香港や中国本土の中国料理店と、日本の中国料理店のテーブルの高さが何故に違うのか、という解答のひとつが、生活慣習に由来するものではないか、というのは前述の通り。
で、日本の中国料理店では、スープ、羹などを除いて、小碗があまり活用されず、もっぱら小皿が用意され、料理内容に関係なく小皿に取り分けられる。それがいつの頃から定着したのか、大いに興味があるところです。
もっとも、前述のように、長江周辺、及びその以北では、主に平皿での取り分けが中心、のようです。それが、南方の広東省、それに香港などでは小碗がしきりと活用される。という背景には、北方の麵食、南方の米食という主食の差異も大いに関係あるのでは、と思います。
日本の中国料理史を紐解けば、広東料理の影響大。長崎の卓袱は福建料理の影響大とのことですが、明治以後、まず日本に浸透したのは香港を経由して日本にやってきた広東系の料理。簡単な日常惣菜が中心だったようですが。
その後、20世紀初頭になって北京料理、厳密には山東料理、それに上海料理、厳密には江南地区の地方料理が日本に紹介されるようにもなった。日本で中国料理の宴席の様式が紹介され、定着し始めたのはその頃のはず。日本に誕生した中国料理店のテーブルが方形だったのか、円卓だったのか。日本で回転卓が考案された、という事実からすれば、円卓が多勢をしめていたのかも、です。 で、平皿、小皿での取り分け方も、その時期に紹介され、定着したのではないか、と。
問題はその次。日本で小皿を手にして食べるようになり、それが定着するようになったのか。
それは、やはり、もともと日本では座して膳で食事を取る、という長年の習慣があり、しかも、小皿を手にするのはマナー違反ではなく、そうすべきものという慣習、通念によるものではないでしょうか。

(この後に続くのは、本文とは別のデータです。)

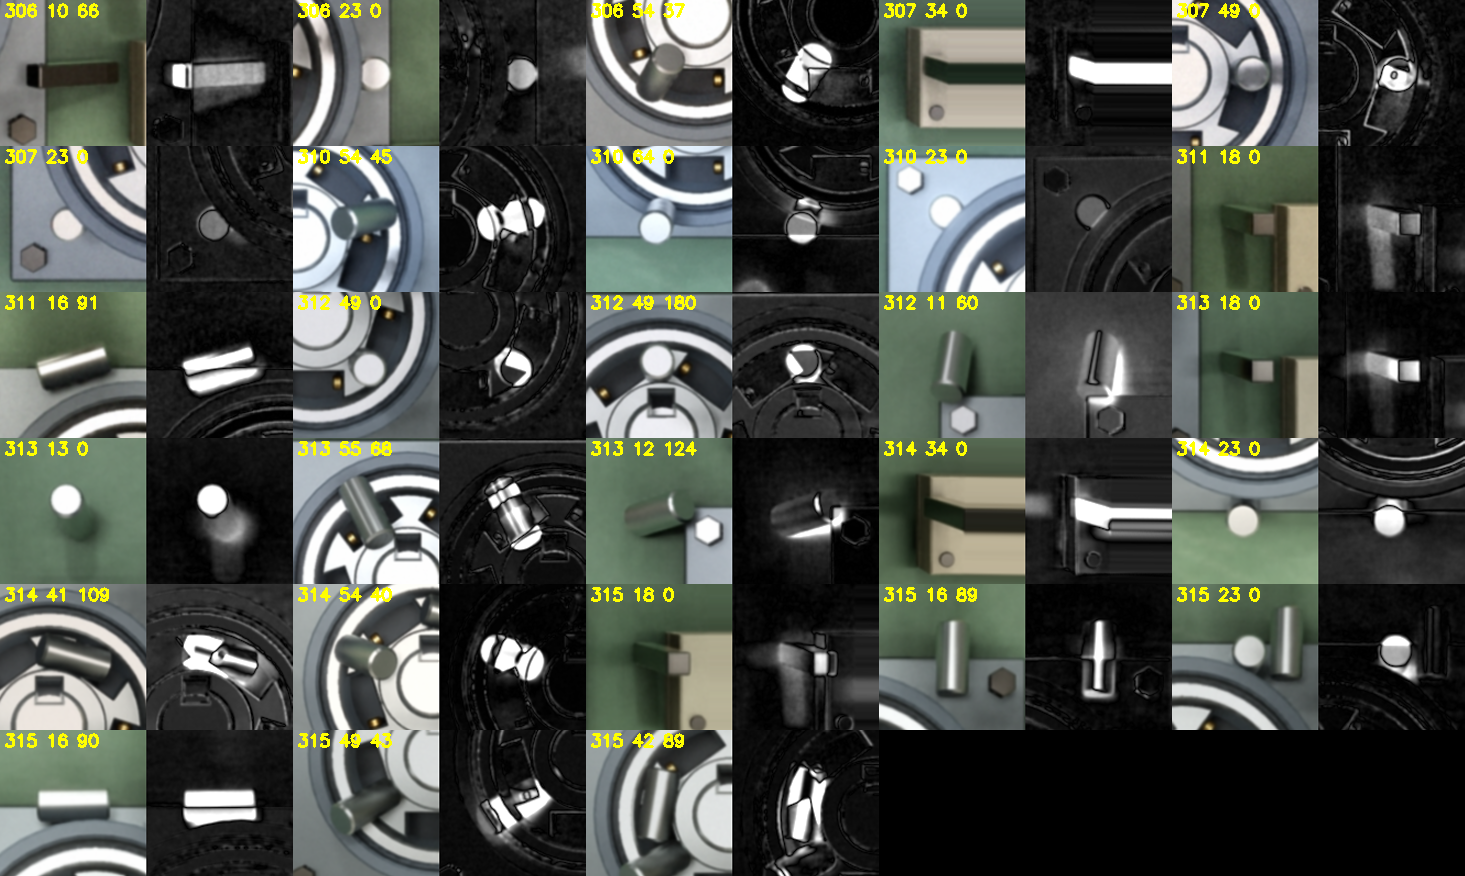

実は、日本の中国料理店に限らず、料理店一般におけるテーブルの低さは、膳、次いで卓袱台へと変化してきたこれまでの日本人の食における生活習慣からすれば、およそ違和感のないものではないのか、というのが私の見解であります。
今、都市生活を営む人のほとんどは、テーブルに椅子という食事形態が一般化。ですが、親から子へと受け継がれているマナー、暗黙のルールは、座して膳に向かう懐石、会席、宴席料理などに準じたもの、だったりしますから。
それとは別に、美味しく食事をする、という観点からすれば、食器の存在、料理と食器との関わりを見逃せない。
ことに私が首を傾げてしまうのは、先にもふれた80年代以後、日本に相次いだオーナー・シェフによる中国料理店でのこと。
モダンな内装同様、料理を盛りつける器に凝り、作家物の陶器、磁器、なかには、西洋のブランドものの食器、さらにはカトラリーを用意、って店もある。西洋料理の要素、エッセンスを食事の形態にも取り入れた、ってことですね。その手の知識に疎い私でも「お、これは!」と感心する器に盛られていたりすることがある。
それが、ひと皿、あるいはひと碗、一人用のものなら、文句なし。
問題は、人数分大きく盛られた大皿、深い鉢はともかく、それに添えられた取り分けの食器のことで、それらについては、案外、脈絡なしや無関心だったりするのが、案外多いものです。
いや、作家物の小皿が用意されるなど、それなり吟味されていたりすることもある。ところが、汁気が多い料理を深鉢に盛り付ける周到さがありながら、用意されるのは小皿、なんていうのがざら、だったりします。小鉢じゃなくて、なんで、小皿なのか?箸で食べにくい上に、スープを味わうには、れんげも使いにくし、その前に料理が冷めていく。なんてことには気がまわらないんでしょう。
さらには、汁物、汁気のある料理を作家物の凝った鉢によそいながら、添えられるれんげが、これまた作家物で、口当たりの悪い厚手の陶器のもの、あるいは、凝ったデザインのごっつい金属製のものだったりする、っていうのもざら、だったりする。
デザインや見栄えばかりに着目し、重視。いかに美味しく食べさせるかということにまったく関心はない様子。いっそのこと、上質のブランド物のスプーンやれんげにしてくれれば、口当たりも良くって、料理を美味しく食べられるのですが。 ことにデザートに使われる器、添えられているれんげなどに、目だって多かったりする。
いくら自慢の腕を奮ってくれても、そういうところが抜け落ちていると、がっかりします。
隅々にまで細やかな神経を張り巡らせ、いかに旨く、美味しく食べるかということについて、工夫を凝らし、努力するか。それこそ、サーヴィスの基本、その良し悪しを決めるものだと私は思います。
旨い料理、美味しい料理を味わうために、肝心な、また、必須の条件のひとつですから。